Monday, May 30, 2011

To enable Performance Profiling log with Guice AOP and Logback

I always want my methods to be profiled, so that I can learn about how fast/slow it is from a high level perspective at first. Then break it down to make it even faster.

I am using WebDriver to do automation testing, so i want to trace certain end user experience from performance perspective as well.
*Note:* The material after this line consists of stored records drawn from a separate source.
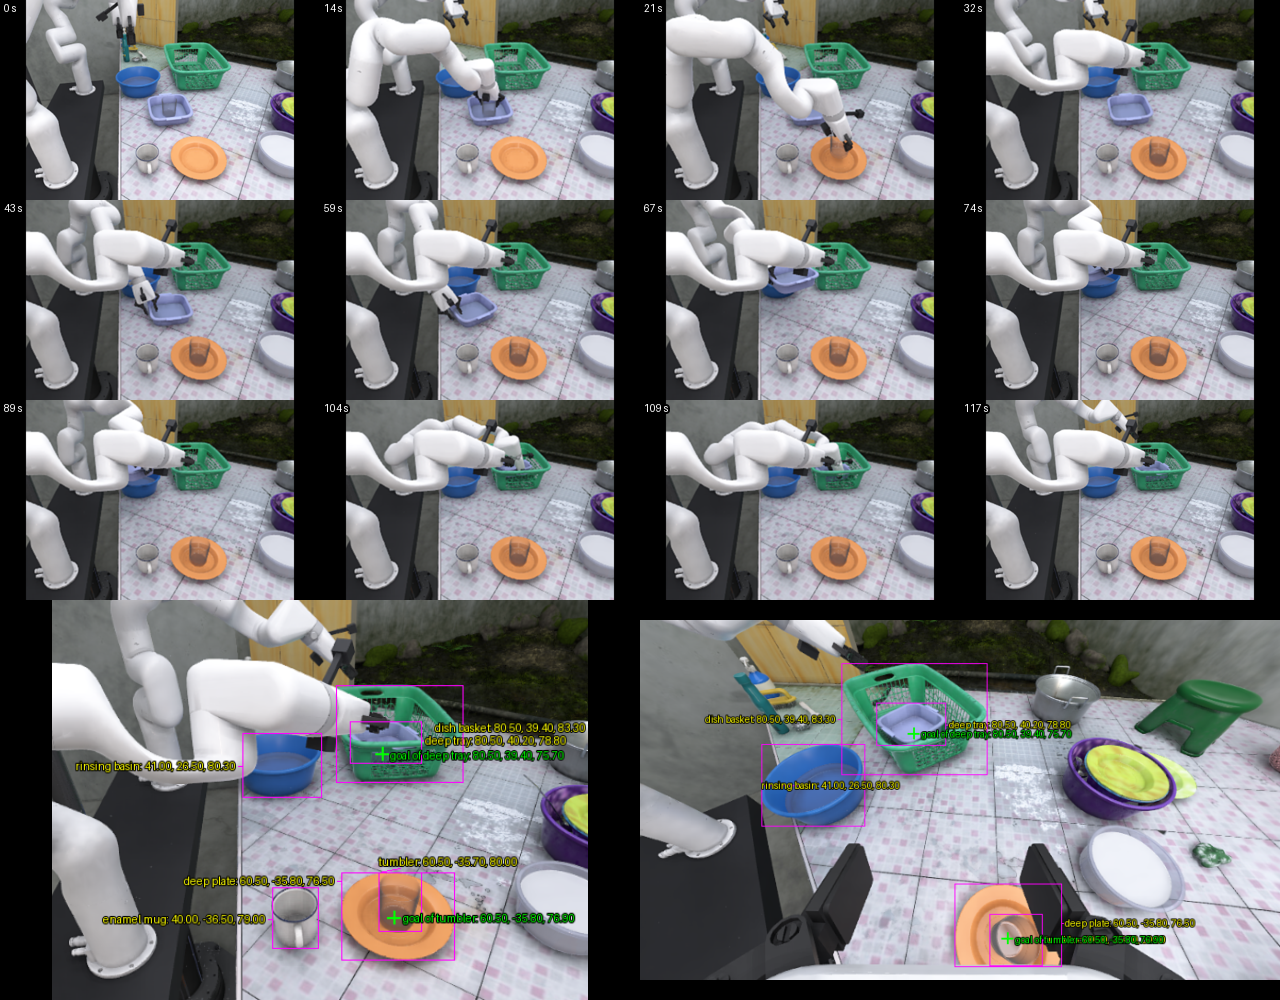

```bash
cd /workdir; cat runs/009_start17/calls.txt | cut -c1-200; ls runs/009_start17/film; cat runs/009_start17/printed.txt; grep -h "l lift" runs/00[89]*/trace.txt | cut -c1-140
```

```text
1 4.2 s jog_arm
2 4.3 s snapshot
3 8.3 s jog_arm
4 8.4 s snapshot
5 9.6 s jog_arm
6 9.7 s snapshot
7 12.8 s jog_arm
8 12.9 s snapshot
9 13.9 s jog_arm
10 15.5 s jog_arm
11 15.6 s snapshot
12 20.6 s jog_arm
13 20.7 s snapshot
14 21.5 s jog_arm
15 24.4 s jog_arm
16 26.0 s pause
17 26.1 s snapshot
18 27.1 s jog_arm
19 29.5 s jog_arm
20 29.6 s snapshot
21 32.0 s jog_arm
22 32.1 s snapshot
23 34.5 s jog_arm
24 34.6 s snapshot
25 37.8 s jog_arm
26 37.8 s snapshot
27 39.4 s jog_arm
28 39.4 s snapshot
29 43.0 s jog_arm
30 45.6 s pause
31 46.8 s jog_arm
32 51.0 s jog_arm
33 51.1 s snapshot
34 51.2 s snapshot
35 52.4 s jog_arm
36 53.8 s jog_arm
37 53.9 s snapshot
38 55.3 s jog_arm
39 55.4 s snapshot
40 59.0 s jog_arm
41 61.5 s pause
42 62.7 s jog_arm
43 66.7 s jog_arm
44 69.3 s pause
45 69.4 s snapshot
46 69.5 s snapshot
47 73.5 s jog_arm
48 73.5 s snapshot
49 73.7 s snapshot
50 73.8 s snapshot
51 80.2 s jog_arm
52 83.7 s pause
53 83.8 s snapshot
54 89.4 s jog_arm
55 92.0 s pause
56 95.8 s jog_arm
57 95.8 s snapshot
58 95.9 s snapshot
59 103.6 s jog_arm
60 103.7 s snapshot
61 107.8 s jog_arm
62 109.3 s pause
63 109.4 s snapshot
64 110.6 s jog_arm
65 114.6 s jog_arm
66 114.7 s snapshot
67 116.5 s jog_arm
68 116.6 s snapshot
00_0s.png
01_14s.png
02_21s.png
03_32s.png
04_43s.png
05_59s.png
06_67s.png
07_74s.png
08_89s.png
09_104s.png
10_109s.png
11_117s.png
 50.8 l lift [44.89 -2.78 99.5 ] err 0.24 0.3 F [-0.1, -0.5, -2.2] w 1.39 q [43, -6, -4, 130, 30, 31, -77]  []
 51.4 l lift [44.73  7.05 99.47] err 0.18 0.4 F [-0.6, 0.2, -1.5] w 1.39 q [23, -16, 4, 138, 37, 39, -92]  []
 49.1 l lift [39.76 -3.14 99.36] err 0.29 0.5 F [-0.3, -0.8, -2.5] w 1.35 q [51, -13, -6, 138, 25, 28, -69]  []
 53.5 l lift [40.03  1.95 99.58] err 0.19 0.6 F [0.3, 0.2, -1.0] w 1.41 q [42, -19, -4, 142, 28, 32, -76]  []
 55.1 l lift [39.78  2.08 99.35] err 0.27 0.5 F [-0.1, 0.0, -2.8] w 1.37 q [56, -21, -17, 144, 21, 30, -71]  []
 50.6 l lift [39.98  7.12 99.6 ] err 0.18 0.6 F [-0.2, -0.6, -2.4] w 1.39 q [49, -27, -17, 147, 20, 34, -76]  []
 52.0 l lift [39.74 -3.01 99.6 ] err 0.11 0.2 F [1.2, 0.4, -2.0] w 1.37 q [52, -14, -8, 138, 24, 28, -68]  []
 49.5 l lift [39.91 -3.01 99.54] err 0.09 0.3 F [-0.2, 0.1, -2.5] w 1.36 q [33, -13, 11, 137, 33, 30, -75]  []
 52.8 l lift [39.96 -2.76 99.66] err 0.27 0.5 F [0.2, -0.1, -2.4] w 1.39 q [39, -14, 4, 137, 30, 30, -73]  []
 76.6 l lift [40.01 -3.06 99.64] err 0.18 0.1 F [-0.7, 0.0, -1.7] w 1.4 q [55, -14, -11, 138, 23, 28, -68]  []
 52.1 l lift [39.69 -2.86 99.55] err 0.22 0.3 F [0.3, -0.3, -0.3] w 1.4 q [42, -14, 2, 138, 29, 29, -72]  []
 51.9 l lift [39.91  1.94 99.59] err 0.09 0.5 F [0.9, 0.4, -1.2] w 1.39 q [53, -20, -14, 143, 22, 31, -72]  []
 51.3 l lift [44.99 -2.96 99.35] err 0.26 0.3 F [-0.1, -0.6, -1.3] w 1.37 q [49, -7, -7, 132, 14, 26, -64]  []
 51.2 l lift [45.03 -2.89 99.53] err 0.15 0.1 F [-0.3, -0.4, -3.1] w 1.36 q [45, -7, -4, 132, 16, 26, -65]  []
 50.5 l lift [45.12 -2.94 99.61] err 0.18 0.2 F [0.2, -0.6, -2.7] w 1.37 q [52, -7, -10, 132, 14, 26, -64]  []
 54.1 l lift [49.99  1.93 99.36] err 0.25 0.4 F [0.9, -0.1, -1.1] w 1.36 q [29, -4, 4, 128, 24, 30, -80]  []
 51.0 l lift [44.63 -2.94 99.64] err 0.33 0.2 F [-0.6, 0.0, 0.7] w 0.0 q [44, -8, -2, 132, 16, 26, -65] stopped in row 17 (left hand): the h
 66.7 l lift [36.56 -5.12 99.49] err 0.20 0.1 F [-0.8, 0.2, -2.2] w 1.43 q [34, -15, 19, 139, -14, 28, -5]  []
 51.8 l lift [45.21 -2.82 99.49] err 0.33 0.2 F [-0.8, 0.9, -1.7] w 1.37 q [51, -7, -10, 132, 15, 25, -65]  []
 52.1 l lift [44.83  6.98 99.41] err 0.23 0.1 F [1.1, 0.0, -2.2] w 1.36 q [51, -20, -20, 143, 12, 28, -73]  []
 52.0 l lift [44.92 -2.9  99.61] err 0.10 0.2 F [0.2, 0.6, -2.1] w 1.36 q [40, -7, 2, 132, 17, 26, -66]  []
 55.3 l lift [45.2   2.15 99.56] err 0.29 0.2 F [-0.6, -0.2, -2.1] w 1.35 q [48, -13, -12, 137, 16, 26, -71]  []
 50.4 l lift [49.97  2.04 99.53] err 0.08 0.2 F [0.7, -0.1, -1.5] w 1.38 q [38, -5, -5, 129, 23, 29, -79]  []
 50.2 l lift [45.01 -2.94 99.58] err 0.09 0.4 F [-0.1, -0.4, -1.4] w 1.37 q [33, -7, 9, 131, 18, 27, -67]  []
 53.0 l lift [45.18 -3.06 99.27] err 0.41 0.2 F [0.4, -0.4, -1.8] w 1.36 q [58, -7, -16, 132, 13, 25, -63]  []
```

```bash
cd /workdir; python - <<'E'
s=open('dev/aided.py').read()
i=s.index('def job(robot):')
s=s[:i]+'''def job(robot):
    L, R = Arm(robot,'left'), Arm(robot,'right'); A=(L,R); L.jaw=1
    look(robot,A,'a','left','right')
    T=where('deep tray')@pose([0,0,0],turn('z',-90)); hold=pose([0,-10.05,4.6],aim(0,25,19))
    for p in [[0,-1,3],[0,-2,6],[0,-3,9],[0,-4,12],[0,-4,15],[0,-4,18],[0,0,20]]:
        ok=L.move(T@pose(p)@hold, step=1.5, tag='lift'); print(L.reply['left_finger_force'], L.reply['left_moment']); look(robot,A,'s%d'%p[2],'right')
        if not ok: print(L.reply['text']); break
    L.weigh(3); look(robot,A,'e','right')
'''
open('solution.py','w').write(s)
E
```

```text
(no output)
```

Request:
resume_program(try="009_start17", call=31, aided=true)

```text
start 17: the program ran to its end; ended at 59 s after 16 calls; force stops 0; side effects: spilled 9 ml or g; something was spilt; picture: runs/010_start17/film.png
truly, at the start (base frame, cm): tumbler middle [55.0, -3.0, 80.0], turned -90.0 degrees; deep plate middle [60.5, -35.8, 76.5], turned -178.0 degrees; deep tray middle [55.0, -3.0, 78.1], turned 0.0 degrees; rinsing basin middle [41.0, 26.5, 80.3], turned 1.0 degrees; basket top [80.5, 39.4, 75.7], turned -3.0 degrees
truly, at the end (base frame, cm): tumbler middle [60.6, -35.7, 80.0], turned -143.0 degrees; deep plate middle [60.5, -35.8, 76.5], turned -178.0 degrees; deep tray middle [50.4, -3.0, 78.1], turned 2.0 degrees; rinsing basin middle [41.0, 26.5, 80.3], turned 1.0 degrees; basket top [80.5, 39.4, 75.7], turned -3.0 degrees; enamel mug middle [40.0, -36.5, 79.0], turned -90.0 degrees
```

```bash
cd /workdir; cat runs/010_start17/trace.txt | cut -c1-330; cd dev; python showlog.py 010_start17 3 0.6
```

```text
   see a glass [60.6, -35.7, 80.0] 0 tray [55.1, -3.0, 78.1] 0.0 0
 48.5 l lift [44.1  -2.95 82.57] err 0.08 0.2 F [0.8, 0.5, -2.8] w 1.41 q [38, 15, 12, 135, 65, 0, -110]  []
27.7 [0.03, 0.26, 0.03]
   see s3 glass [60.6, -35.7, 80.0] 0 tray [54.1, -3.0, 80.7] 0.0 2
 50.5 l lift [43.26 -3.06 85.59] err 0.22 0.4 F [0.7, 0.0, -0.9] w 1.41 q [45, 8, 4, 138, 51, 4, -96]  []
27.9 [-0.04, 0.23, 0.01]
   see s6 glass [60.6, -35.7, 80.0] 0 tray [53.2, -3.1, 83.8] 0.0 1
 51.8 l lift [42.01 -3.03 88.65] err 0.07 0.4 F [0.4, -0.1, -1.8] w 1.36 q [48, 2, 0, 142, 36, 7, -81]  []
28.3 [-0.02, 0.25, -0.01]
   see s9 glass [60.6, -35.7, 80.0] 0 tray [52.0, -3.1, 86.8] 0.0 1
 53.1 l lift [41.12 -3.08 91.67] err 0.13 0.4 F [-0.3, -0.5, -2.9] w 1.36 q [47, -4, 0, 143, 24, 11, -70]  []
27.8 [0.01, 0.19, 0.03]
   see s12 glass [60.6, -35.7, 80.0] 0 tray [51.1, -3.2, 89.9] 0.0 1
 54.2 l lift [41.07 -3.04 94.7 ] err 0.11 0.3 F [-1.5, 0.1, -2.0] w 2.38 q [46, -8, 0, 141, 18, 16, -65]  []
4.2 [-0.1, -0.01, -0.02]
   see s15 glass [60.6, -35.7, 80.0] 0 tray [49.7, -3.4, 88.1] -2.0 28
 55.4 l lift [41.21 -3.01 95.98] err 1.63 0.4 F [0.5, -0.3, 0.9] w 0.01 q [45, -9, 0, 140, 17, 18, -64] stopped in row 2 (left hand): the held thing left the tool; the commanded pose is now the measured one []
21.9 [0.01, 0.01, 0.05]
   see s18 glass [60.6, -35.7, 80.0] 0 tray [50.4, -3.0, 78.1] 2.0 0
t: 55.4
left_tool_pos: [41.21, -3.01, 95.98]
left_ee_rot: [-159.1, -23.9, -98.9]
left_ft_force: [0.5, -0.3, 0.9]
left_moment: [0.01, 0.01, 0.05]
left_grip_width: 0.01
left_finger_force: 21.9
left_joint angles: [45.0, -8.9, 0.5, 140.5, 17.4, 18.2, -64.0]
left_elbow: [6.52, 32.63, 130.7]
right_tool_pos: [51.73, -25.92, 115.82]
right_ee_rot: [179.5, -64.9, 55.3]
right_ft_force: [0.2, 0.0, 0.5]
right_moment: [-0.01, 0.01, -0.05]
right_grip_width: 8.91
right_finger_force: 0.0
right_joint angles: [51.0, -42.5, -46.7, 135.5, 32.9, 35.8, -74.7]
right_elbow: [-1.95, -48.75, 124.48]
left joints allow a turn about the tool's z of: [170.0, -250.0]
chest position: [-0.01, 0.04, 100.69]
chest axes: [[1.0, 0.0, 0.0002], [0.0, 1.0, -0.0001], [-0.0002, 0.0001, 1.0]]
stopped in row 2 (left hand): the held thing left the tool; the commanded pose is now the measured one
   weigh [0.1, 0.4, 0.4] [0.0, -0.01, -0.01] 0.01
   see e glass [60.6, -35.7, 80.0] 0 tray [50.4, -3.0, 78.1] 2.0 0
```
For example, if I want to measure Login action's response time, my intention is to enable my profiling log by just add @Profiled annotation in front of corresponding "Login" method:
 
@Profiled
public void clickLoginBtn() throws InterruptedException{  
           driver.findElement(By.id("login")).click();  
           if(!myWaiter.waitForMe(By.cssSelector("div.starcite-hyperlink"), 25, timeout)) return ;  
      }  

To make @Profiled work, i chose Guice as it is so called light weight and easy of use:

Step1: Create an annotation called Profiled:
 import java.lang.annotation.ElementType;  
 import java.lang.annotation.Retention;  
 import java.lang.annotation.RetentionPolicy;  
 import java.lang.annotation.Target;  
 @Retention(RetentionPolicy.RUNTIME)  
 @Target(ElementType.METHOD)  
 public @interface Profiled {  
 }  

Step2:Create matchers for the classes and methods to be intercepted:

 import com.google.inject.AbstractModule;  
 import com.google.inject.matcher.Matchers;  
 public class ProfiledModule extends AbstractModule {  
      @Override  
      public void configure() {  
           // TODO Auto-generated method stub  
           PerfTracing perftracing = new PerfTracing();  
           requestInjection(perftracing);  
           bindInterceptor(  
                     Matchers.any(),  
            Matchers.annotatedWith(Profiled.class),  
            perftracing);  
        }  
      }  

Step3: Write your own MethodInterceptor to do profiling using Logback
 import java.util.Arrays;  
 import org.aopalliance.intercept.MethodInterceptor;  
 import org.aopalliance.intercept.MethodInvocation;  
 import org.slf4j.Logger;  
 import org.slf4j.LoggerFactory;  
 public class PerfTracing implements MethodInterceptor{  
      private Logger logger = LoggerFactory.getLogger("PerfLog");  
      @Override  
      public Object invoke( MethodInvocation invocation) throws Throwable {  
           // TODO Auto-generated method stub  
           long start = System.nanoTime();  
     try {  
       return invocation.proceed();  
     }   
     finally {  
          if(logger.isDebugEnabled()){  
               Object[] paramArray = {     invocation.getMethod().getName(),   
                                             Arrays.toString(invocation.getArguments()),   
                                             (System.nanoTime() - start) / 1000000};  
            logger.debug("Invocation of method: {} with parameters: {} took: {} ms." , paramArray);  
          }  
     }  
      }  
 }  

Why I choose Logback for logging? please refer to this post :)

For Logback configuration, here is my sample:
 <?xml version="1.0" encoding="UTF-8"?>  
 <!-- Reference Manual http://logback.qos.ch/manual/index.html -->  
 <configuration>  
   <appender name="stdout" class="ch.qos.logback.core.ConsoleAppender">   
     <encoder charset="UTF-8">  
       <pattern>%d{HH:mm:ss.SSS} [%thread] %-5level %logger - %msg%n</pattern>  
     </encoder>  
   </appender>   
   <appender name="PerfLog" class="ch.qos.logback.core.rolling.RollingFileAppender">  
     <rollingPolicy class="ch.qos.logback.core.rolling.TimeBasedRollingPolicy">  
       <fileNamePattern>PerfLog-%d{yyyy-MM-dd}.log</fileNamePattern>  
       <maxHistory>30</maxHistory>  
     </rollingPolicy>   
     <encoder>  
       <pattern>%d{HH:mm:ss.SSS} [%thread] %-5level %logger - %msg%n</pattern>  
     </encoder>  
   </appender>  
   <logger name="PerfLog" additivity="false">  
        <level value="DEBUG"/>  
        <appender-ref ref="PerfLog" />  
   </logger>  
   <root level="ERROR">  
     <appender-ref ref="stdout" />  
   </root>  
 </configuration>  

The output in your log file should be like this:
 15:02:49.351 [main] DEBUG PerfLog - Invocation of method: clickLoginBtn with parameters: [] took: 3027 ms.  

Please notice Guice AOP's Limitations:
* Classes must be public or package-private.
* Classes must be non-final
* Methods must be public, package-private or protected
* Methods must be non-final
* Instances must be created by Guice by an @Inject-annotated or no-argument constructor

So You may have to change your source code to make Guice AOP work properly.